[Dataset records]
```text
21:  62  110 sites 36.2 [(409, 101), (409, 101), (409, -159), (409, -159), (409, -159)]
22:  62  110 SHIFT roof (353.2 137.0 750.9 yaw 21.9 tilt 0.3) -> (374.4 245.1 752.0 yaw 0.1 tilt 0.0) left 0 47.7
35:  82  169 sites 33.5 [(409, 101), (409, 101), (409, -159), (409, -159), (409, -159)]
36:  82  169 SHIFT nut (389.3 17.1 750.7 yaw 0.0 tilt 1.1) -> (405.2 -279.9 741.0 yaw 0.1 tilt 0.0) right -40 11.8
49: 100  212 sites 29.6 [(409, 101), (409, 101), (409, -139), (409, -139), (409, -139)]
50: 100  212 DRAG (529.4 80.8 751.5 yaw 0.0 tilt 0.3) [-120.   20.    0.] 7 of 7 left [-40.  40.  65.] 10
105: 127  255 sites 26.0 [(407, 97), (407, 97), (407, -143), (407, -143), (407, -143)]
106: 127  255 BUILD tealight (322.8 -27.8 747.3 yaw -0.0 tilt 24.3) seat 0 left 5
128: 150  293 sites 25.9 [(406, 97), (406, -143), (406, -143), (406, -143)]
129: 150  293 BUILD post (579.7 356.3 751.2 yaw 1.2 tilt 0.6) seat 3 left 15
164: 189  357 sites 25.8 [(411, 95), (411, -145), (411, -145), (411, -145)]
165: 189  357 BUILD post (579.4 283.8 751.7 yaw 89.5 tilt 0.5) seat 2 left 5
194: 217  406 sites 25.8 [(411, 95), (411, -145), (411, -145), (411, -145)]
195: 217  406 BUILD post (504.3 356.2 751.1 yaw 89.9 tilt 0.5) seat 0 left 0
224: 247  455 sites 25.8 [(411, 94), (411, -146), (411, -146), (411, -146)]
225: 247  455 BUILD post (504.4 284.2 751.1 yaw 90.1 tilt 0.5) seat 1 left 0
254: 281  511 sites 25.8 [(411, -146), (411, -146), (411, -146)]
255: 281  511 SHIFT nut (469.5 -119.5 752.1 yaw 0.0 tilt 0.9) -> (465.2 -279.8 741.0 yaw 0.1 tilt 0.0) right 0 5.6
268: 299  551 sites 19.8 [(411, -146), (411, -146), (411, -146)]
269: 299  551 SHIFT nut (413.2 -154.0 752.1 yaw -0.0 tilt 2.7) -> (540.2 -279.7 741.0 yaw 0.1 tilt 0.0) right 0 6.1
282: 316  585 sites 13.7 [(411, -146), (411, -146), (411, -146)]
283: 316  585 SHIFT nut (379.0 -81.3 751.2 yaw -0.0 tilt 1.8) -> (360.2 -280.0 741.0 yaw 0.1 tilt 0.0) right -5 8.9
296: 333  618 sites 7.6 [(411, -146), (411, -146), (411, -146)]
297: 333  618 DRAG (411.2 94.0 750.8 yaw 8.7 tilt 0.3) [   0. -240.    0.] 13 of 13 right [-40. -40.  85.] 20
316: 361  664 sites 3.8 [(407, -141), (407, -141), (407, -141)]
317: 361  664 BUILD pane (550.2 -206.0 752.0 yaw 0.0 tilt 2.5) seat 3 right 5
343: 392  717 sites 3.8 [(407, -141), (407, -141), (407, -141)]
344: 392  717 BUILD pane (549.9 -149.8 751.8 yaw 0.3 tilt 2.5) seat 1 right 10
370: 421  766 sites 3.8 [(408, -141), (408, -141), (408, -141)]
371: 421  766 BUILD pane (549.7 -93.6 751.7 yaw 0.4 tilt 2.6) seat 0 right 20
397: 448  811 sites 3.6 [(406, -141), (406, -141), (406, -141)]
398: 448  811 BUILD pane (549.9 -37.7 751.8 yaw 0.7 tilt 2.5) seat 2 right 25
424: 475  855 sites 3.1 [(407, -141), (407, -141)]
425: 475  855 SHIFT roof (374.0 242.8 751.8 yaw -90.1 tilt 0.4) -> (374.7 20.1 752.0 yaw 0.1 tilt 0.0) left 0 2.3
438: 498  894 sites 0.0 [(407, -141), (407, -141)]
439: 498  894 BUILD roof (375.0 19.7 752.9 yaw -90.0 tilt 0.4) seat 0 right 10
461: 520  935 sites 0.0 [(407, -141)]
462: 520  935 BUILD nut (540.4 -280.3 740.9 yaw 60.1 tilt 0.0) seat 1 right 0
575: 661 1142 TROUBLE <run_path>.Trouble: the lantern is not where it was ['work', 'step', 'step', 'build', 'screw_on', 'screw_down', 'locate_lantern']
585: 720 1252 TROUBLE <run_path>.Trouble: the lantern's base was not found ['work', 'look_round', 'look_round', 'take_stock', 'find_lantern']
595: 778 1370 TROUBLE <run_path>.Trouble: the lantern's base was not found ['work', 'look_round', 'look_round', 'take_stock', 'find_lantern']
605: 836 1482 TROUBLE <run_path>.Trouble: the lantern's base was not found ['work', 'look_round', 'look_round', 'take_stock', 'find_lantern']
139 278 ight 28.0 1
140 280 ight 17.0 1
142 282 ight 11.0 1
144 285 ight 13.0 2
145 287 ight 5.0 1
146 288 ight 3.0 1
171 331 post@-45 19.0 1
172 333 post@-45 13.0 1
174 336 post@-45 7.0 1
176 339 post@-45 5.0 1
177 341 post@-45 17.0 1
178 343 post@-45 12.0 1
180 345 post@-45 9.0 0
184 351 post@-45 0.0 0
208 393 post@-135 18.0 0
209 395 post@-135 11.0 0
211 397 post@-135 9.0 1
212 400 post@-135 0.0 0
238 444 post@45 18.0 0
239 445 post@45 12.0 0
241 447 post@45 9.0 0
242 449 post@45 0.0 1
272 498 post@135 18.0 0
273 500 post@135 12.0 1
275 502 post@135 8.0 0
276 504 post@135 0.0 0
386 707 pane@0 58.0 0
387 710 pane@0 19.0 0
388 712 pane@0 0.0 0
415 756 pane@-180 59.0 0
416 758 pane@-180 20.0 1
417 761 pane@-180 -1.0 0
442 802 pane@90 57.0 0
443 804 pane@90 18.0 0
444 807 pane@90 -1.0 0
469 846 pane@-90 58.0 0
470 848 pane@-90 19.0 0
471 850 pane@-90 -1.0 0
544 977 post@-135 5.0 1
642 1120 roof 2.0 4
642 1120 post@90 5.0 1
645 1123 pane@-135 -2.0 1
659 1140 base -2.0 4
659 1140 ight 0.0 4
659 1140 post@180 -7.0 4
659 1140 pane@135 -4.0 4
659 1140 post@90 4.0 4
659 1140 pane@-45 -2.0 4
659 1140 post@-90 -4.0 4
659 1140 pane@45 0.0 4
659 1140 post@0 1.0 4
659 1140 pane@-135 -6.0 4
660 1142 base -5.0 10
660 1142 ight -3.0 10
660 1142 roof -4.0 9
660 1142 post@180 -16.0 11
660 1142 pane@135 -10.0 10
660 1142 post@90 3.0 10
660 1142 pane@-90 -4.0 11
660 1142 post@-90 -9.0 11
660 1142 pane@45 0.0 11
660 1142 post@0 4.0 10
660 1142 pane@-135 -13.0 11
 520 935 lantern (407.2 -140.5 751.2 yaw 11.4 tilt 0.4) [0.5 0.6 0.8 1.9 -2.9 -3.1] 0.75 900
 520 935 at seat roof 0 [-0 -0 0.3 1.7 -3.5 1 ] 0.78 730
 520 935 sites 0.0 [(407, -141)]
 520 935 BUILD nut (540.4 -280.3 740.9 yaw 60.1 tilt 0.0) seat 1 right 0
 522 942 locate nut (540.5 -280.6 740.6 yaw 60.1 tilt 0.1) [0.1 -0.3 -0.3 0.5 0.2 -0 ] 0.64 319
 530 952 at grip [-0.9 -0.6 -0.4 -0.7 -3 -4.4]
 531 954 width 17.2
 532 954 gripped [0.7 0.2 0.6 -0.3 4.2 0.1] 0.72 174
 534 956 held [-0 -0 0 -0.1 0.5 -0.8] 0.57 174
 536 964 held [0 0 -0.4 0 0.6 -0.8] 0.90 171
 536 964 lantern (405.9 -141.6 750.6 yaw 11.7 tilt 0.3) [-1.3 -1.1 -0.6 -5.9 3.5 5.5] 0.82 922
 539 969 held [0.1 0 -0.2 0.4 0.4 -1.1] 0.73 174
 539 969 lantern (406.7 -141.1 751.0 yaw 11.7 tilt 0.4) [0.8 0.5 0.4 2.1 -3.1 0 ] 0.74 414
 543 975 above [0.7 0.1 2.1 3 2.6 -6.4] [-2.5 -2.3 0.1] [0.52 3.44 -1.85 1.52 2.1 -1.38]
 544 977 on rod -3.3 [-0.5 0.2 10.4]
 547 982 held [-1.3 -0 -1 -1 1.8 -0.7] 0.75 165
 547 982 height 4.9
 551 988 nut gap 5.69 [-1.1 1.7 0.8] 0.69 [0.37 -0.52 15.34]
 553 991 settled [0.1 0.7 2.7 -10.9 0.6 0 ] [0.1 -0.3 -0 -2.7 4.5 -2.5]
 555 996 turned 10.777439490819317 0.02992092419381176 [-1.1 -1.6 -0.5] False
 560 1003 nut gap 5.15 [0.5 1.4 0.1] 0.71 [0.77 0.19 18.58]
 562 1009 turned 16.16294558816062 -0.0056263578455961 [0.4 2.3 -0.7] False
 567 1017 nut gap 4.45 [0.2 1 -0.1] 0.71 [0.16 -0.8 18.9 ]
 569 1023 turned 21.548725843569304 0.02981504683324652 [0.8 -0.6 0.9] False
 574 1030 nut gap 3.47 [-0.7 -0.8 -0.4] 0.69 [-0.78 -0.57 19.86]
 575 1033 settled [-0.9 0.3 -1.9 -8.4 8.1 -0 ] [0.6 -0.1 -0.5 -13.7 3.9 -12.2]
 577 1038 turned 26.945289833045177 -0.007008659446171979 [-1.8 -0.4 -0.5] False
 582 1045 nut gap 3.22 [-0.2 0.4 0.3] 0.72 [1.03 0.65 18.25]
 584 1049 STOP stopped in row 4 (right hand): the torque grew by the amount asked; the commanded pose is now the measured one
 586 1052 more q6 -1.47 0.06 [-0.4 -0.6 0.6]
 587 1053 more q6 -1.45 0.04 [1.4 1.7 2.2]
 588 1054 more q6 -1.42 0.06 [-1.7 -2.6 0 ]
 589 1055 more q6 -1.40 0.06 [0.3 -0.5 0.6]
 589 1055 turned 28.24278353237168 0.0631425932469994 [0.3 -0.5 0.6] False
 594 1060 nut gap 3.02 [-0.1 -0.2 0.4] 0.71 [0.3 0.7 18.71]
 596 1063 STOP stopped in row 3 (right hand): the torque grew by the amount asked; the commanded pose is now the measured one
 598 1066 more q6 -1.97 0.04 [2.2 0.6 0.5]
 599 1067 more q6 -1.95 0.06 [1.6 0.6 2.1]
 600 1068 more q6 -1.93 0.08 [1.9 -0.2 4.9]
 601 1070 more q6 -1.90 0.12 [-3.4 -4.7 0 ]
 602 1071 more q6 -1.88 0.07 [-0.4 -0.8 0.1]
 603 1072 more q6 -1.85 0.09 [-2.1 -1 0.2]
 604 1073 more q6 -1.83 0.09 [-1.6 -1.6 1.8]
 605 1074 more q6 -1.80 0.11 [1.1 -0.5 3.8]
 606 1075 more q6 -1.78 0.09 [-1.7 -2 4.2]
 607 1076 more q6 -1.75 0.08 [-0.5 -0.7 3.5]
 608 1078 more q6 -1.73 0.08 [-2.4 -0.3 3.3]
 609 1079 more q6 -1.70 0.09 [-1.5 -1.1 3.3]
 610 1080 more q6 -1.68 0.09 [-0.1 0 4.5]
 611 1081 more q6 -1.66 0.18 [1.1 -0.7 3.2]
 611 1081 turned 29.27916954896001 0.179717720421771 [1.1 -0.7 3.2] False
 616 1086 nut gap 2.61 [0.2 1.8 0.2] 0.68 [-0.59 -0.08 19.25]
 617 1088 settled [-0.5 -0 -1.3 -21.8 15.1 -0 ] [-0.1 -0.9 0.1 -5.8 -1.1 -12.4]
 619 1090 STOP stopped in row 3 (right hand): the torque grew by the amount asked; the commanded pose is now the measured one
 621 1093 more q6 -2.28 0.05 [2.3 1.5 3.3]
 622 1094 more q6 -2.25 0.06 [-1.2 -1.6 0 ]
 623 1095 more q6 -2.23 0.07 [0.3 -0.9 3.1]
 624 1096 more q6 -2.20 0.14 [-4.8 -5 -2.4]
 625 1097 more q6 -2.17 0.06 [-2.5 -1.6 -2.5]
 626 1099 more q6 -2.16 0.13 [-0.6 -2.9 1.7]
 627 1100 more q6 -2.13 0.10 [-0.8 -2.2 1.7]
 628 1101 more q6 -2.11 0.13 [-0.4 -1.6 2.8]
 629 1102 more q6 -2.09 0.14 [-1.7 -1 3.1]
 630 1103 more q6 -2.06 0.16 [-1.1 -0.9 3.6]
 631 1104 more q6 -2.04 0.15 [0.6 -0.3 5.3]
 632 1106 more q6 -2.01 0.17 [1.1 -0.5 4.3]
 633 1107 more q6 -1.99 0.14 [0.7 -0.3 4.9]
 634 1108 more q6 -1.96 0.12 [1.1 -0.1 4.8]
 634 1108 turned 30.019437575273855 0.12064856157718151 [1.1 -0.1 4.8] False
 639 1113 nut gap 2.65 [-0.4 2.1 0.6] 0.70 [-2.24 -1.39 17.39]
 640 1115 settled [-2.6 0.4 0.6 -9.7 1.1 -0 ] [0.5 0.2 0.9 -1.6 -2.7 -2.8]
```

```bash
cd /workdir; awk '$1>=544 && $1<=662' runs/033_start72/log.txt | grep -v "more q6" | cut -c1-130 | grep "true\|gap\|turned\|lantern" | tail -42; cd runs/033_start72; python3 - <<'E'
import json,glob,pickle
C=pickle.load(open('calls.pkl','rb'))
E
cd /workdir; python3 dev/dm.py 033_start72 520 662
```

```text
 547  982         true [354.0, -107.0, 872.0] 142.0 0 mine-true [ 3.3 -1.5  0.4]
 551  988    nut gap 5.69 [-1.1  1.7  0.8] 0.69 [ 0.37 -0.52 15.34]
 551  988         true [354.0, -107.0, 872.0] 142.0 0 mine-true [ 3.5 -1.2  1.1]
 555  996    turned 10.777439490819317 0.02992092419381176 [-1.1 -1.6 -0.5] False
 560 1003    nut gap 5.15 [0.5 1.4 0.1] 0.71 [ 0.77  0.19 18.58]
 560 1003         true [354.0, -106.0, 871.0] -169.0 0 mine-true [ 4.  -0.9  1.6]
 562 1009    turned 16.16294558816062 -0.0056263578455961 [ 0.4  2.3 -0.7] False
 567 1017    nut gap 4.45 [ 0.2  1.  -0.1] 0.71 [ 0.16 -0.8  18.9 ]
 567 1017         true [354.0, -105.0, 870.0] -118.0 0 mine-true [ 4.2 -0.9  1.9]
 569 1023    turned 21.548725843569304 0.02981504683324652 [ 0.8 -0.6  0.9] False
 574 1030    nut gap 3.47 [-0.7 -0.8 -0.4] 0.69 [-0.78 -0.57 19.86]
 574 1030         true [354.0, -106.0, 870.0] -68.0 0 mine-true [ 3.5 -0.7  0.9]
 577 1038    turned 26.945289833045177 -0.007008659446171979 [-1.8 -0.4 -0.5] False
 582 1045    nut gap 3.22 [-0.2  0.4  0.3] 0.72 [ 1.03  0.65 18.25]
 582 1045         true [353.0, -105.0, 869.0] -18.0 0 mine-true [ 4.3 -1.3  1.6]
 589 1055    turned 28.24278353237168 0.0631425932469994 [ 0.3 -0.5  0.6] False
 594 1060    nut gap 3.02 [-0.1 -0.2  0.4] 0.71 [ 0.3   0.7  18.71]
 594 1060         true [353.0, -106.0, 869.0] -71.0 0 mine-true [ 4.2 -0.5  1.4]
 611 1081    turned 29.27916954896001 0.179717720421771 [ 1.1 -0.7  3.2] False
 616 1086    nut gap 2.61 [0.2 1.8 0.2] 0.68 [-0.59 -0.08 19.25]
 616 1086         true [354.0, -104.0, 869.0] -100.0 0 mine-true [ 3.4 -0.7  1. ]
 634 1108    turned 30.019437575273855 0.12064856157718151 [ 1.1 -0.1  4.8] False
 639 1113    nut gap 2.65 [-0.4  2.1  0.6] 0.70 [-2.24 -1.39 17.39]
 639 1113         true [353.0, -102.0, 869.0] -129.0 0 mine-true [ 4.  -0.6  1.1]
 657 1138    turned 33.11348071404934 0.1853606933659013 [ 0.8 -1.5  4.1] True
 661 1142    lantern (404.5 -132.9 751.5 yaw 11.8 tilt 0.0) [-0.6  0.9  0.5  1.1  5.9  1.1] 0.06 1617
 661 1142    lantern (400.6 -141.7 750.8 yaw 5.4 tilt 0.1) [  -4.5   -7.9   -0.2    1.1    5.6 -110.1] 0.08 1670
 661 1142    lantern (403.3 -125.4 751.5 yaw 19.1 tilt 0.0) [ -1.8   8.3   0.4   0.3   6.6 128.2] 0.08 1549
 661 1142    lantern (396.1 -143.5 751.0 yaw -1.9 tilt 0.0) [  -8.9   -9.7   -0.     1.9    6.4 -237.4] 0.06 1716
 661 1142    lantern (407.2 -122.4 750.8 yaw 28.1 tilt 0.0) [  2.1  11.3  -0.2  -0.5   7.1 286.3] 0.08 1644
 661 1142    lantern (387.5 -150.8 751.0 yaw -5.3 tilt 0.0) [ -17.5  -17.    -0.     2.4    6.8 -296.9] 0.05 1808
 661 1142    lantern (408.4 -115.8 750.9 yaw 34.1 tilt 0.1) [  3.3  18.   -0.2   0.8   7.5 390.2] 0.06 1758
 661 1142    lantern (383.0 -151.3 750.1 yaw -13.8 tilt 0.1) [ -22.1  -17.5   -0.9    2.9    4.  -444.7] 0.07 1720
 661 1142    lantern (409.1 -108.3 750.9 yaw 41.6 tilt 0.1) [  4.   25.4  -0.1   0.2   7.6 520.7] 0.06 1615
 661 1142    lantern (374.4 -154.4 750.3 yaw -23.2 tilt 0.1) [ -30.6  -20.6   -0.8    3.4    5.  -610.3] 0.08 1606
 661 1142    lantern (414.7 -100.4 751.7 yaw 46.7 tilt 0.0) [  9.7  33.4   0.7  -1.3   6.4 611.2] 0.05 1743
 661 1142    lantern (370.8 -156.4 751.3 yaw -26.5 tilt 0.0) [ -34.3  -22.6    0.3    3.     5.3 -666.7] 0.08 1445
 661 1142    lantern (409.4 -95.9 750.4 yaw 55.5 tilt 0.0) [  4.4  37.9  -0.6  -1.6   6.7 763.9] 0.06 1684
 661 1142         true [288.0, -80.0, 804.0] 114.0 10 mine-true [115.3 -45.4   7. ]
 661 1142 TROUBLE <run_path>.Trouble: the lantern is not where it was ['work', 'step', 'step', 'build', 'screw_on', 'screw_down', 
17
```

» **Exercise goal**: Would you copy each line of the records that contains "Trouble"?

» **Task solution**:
575: 661 1142 TROUBLE <run_path>.Trouble: the lantern is not where it was ['work', 'step', 'step', 'build', 'screw_on', 'screw_down', 'locate_lantern']
585: 720 1252 TROUBLE <run_path>.Trouble: the lantern's base was not found ['work', 'look_round', 'look_round', 'take_stock', 'find_lantern']
595: 778 1370 TROUBLE <run_path>.Trouble: the lantern's base was not found ['work', 'look_round', 'look_round', 'take_stock', 'find_lantern']
605: 836 1482 TROUBLE <run_path>.Trouble: the lantern's base was not found ['work', 'look_round', 'look_round', 'take_stock', 'find_lantern']
 661 1142 TROUBLE <run_path>.Trouble: the lantern is not where it was ['work', 'step', 'step', 'build', 'screw_on', 'screw_down', 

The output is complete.